Like his style or not, David Bowie was one of the genuine originals of popular music. He can stand with Elvis Presley and the Beatles - and perhaps a handful of others - as artists who truly changed the sound and culture of modern music. Just as Elvis defined the 1950s and The Beatles the 1960s, Bowie stamped his image on the 70s. He arrived right at the beginning of that decade, as man was landing on the moon and looking back to notice for the first time the fragility of earth and its environment.
Other new concerns were emerging too. The so-called sexual revolution of the 60s had been a heterosexual thing, empowered by the pill. It was not until the 70s that women's "liberation" became feminism and sexuality became less defined by gender. Bowie's androgynous facial make-up, vocal phrasing, costumes and gestures were a shock, not just to older generations but to some of those who had come of age in the 60s. They liked rock music that was raw, hard and, they liked to believe, honest. With Bowie they were unsure.
He told one interviewer he was gay and another he was bisexual. Both were new words of the age. Whatever he really was did not matter. The artist was the creation, a work of art in its own right, constantly changing and disconnected to the man behind the make-up. The songs and albums, the image and the art, is all he seemed to want us to know of him. And the songs, of course, were magnificent. Delicate, inventive tunes that joined the popular anthems of the age.
Changes is one signature tune.

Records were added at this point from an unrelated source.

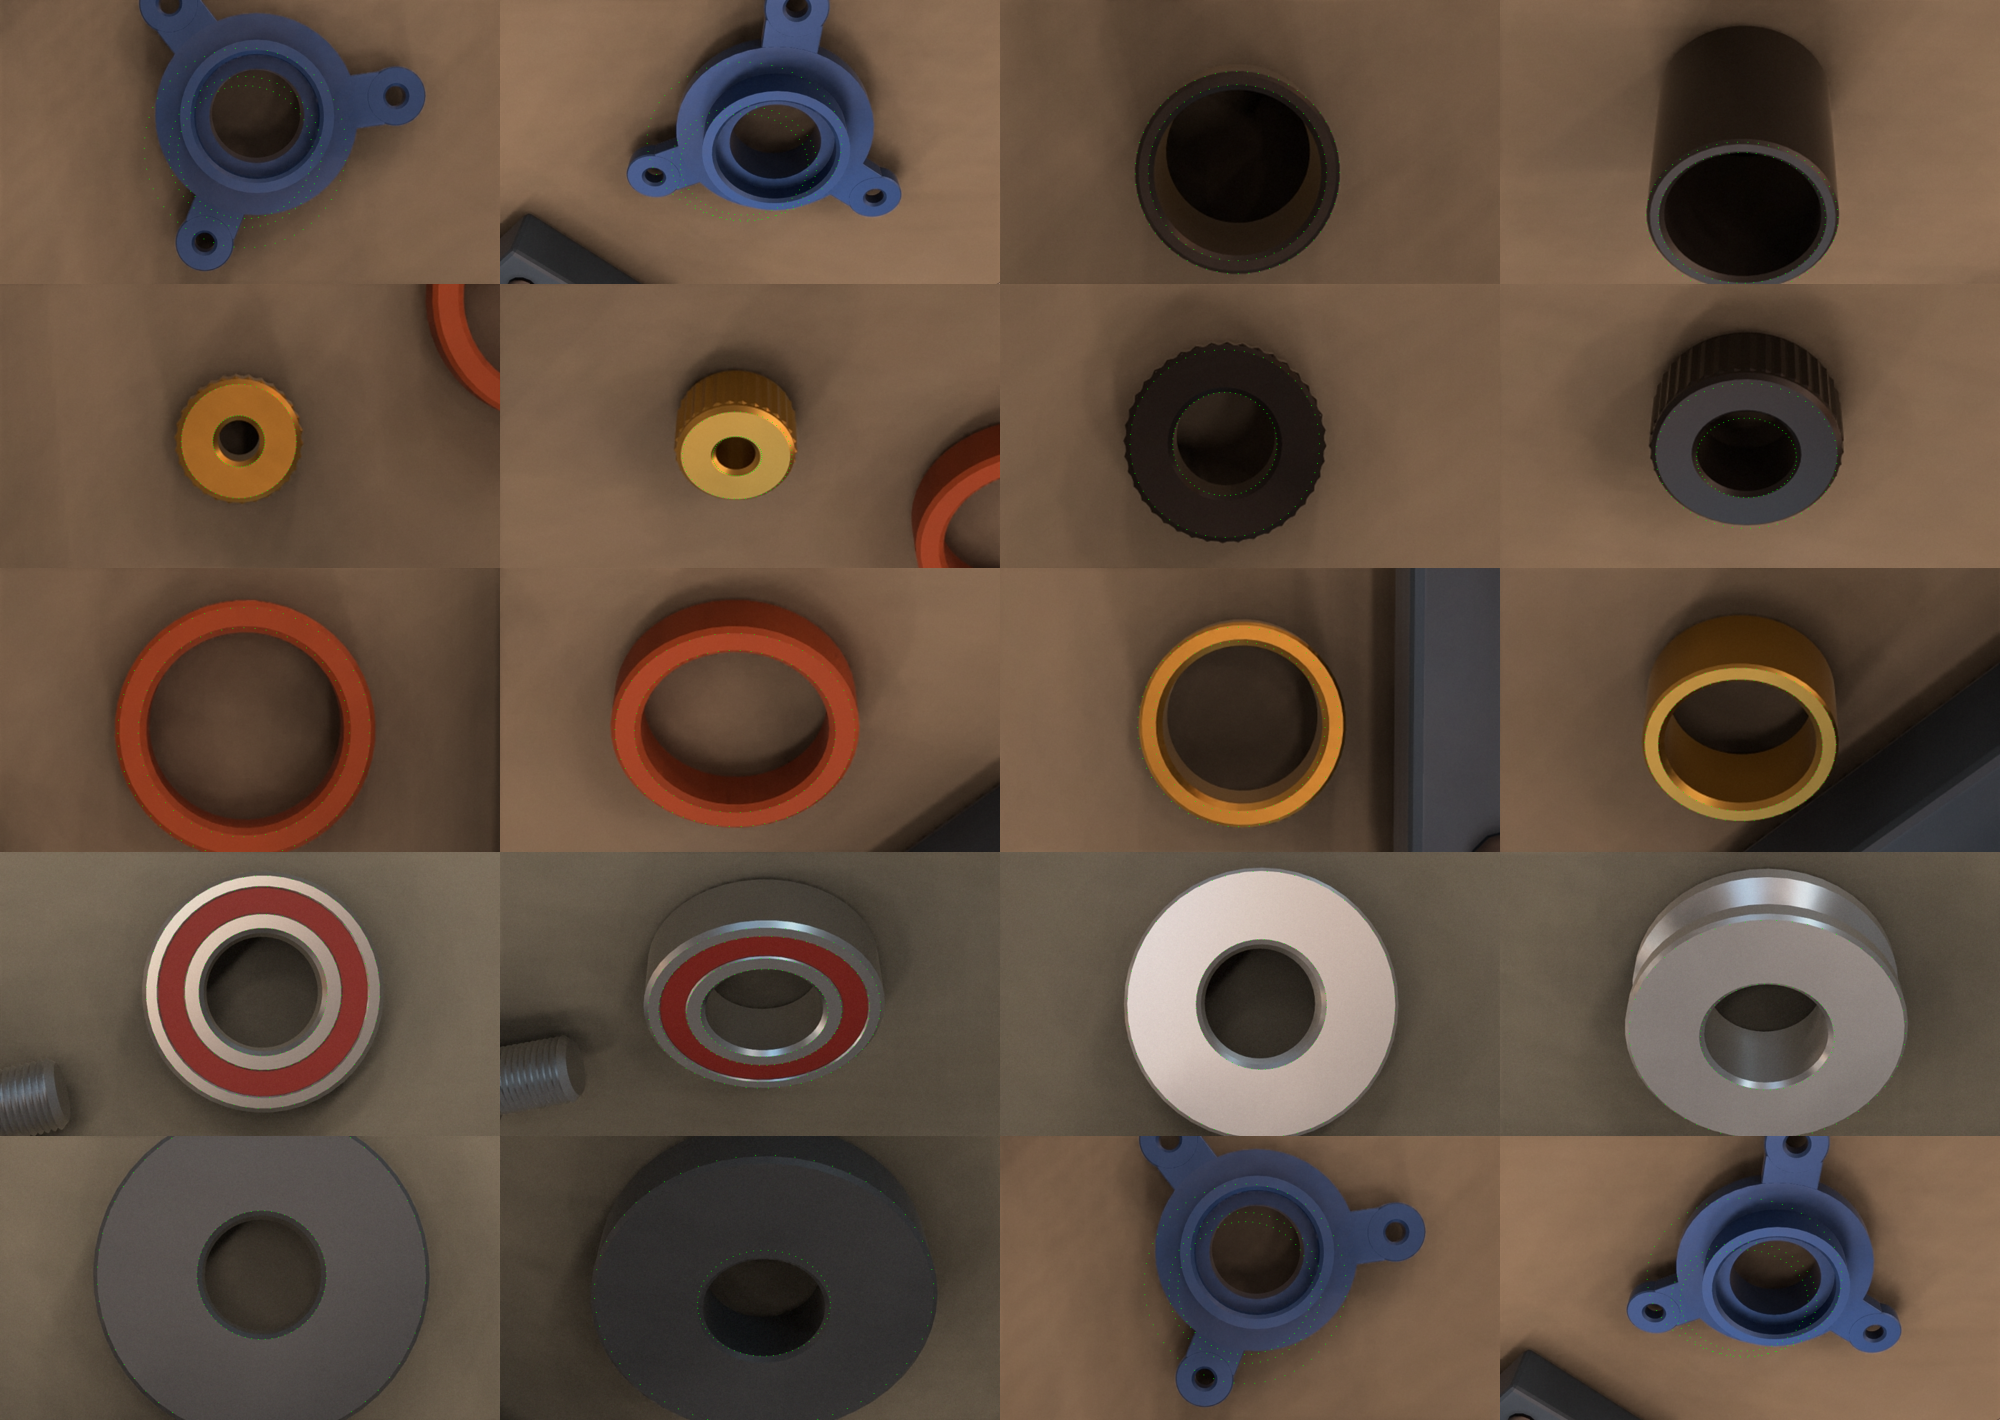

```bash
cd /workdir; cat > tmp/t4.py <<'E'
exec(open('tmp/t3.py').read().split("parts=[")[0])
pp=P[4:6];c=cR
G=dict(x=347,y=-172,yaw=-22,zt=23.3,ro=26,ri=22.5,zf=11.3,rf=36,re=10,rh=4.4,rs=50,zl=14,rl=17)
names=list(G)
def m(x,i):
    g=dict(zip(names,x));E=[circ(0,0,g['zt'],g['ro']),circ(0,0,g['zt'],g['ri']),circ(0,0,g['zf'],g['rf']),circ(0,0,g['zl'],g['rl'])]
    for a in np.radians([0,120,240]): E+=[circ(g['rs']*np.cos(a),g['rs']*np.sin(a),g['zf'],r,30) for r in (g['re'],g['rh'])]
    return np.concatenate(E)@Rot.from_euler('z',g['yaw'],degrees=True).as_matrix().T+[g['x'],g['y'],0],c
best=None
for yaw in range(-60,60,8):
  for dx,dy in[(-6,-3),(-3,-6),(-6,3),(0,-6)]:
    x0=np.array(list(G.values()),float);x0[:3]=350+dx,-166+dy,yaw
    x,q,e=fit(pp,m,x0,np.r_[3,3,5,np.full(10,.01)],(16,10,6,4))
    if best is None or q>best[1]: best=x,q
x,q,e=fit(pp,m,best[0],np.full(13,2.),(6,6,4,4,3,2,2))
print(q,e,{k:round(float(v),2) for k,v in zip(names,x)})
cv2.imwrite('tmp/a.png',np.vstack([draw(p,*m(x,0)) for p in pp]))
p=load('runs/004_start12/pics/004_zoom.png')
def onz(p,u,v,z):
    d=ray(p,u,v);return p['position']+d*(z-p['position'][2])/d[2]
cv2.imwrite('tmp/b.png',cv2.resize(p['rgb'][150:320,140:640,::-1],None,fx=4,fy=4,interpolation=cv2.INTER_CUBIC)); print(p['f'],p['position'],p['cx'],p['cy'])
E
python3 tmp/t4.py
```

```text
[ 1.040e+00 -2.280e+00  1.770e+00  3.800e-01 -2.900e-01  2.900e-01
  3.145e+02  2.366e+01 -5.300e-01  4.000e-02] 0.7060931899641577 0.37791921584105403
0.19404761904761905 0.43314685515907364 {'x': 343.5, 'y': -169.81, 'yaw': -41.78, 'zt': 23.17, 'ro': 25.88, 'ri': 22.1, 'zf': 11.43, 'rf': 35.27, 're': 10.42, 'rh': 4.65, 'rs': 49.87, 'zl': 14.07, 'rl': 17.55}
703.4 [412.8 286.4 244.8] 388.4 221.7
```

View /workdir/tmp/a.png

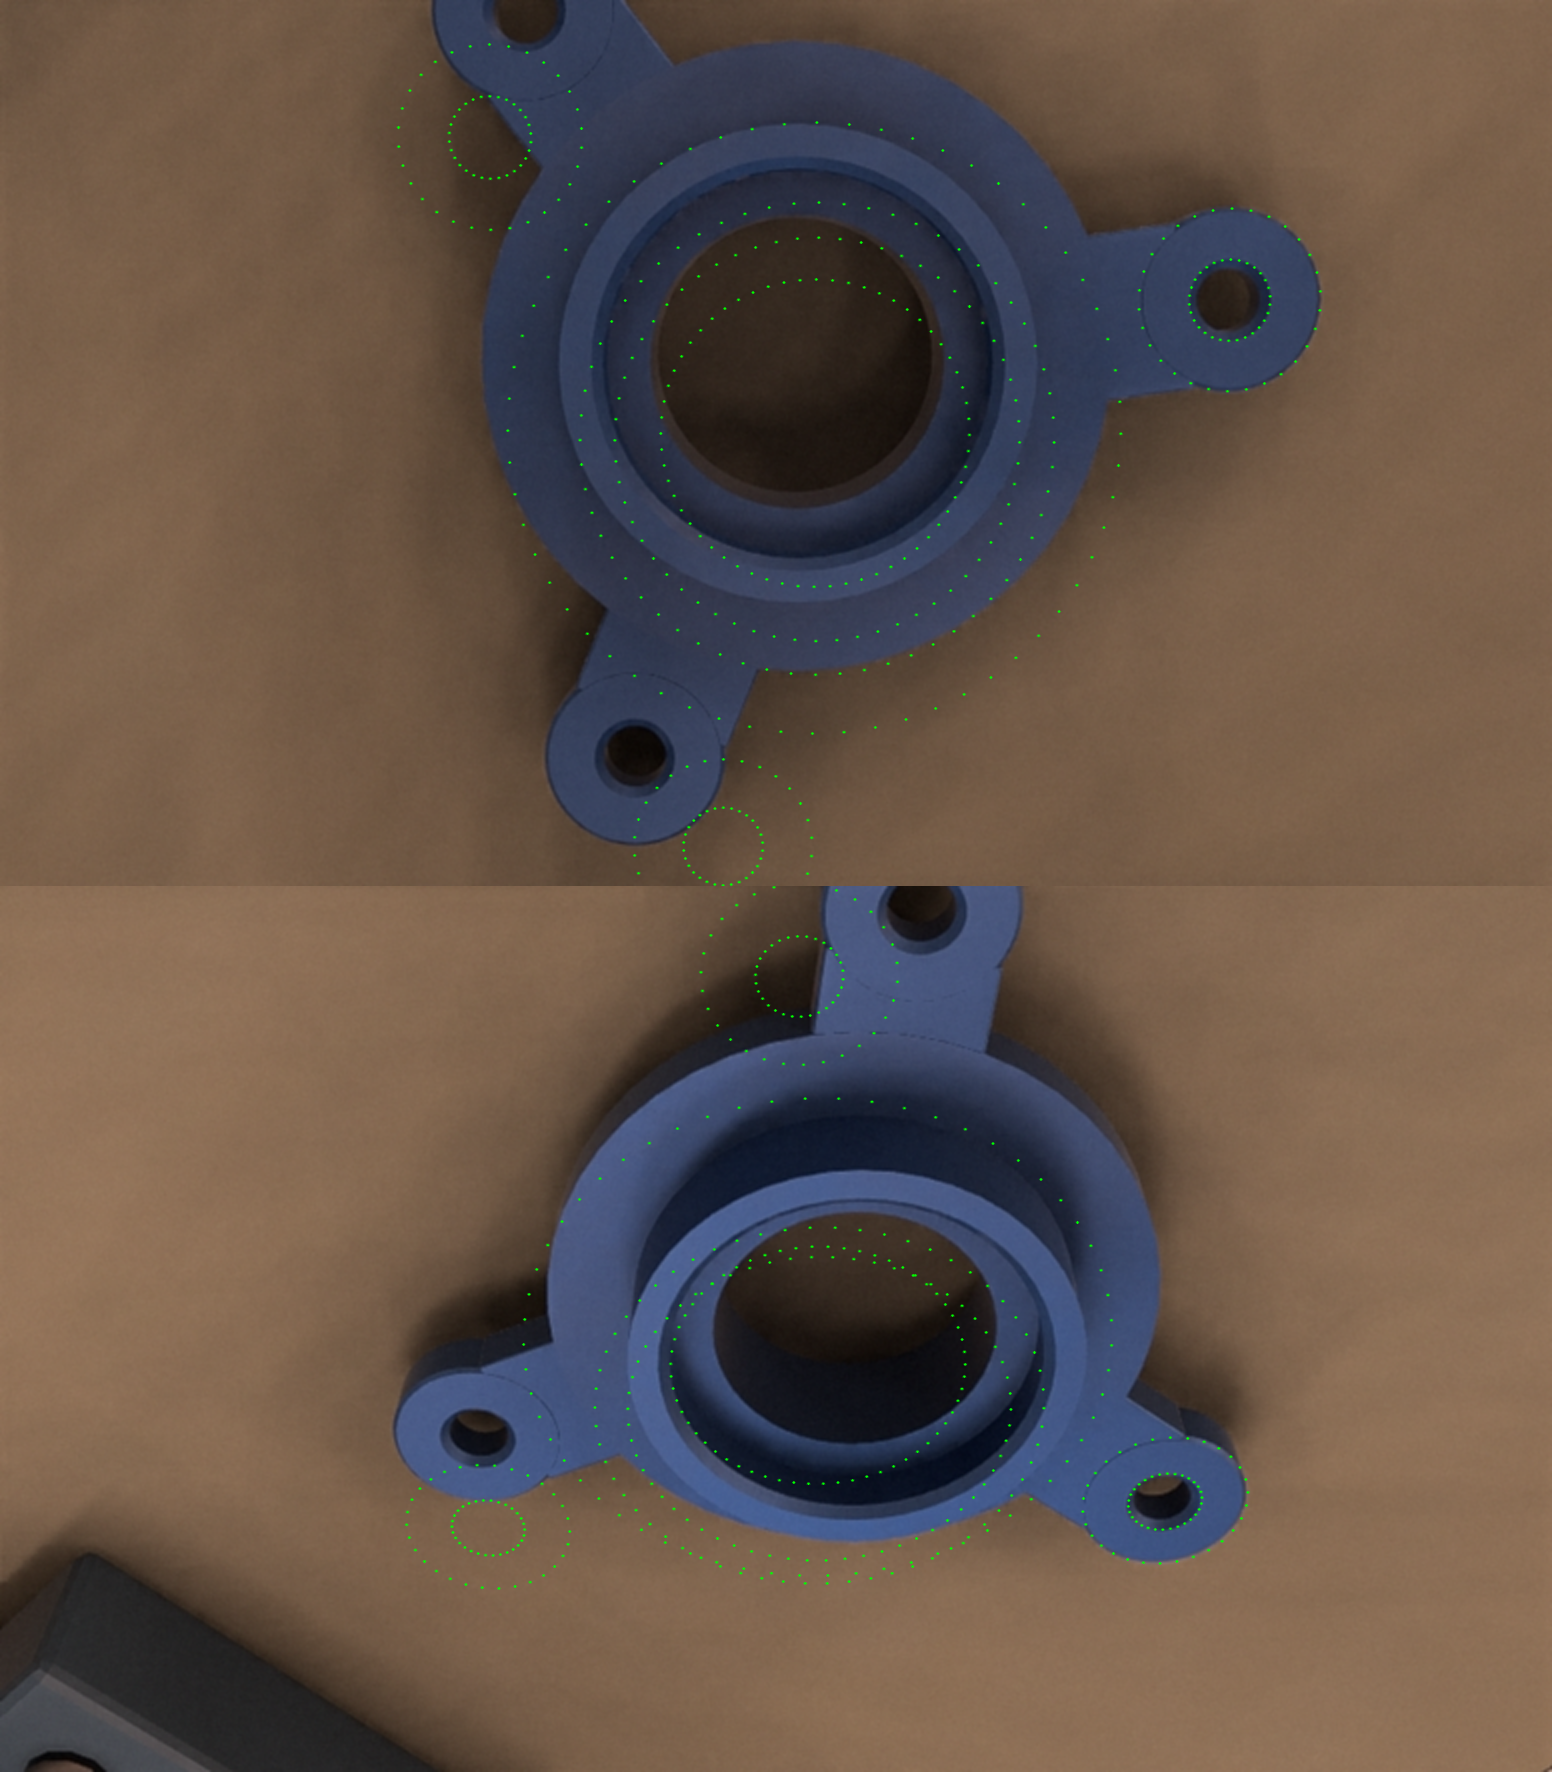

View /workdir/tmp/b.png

He changed so often and so fast, on stage and in the course of his career, that it is hard to say anything defined him. He was a star who epitomised endless possibilities and legitimised all of them. He stood for acceptance of anything and anyone. And yet his personal life did not appear to be as chaotic as those of most who reach the top of the charts. Drugs and self-destructive behaviour - at least after the early days - did not feature in news of his activities.
In 1983, one of four visits he made to New Zealand, he attracted 74,480 to Western Springs, the largest crowd recorded at a concert in Australasia and quite possibly the largest that has gathered for anything in New Zealand. It certainly exceeds the number rugby tests can accommodate. It entered the Guinness Book of Records as the largest crowd as a proportion of the population anywhere, which suggests Bowie was more popular here than anywhere.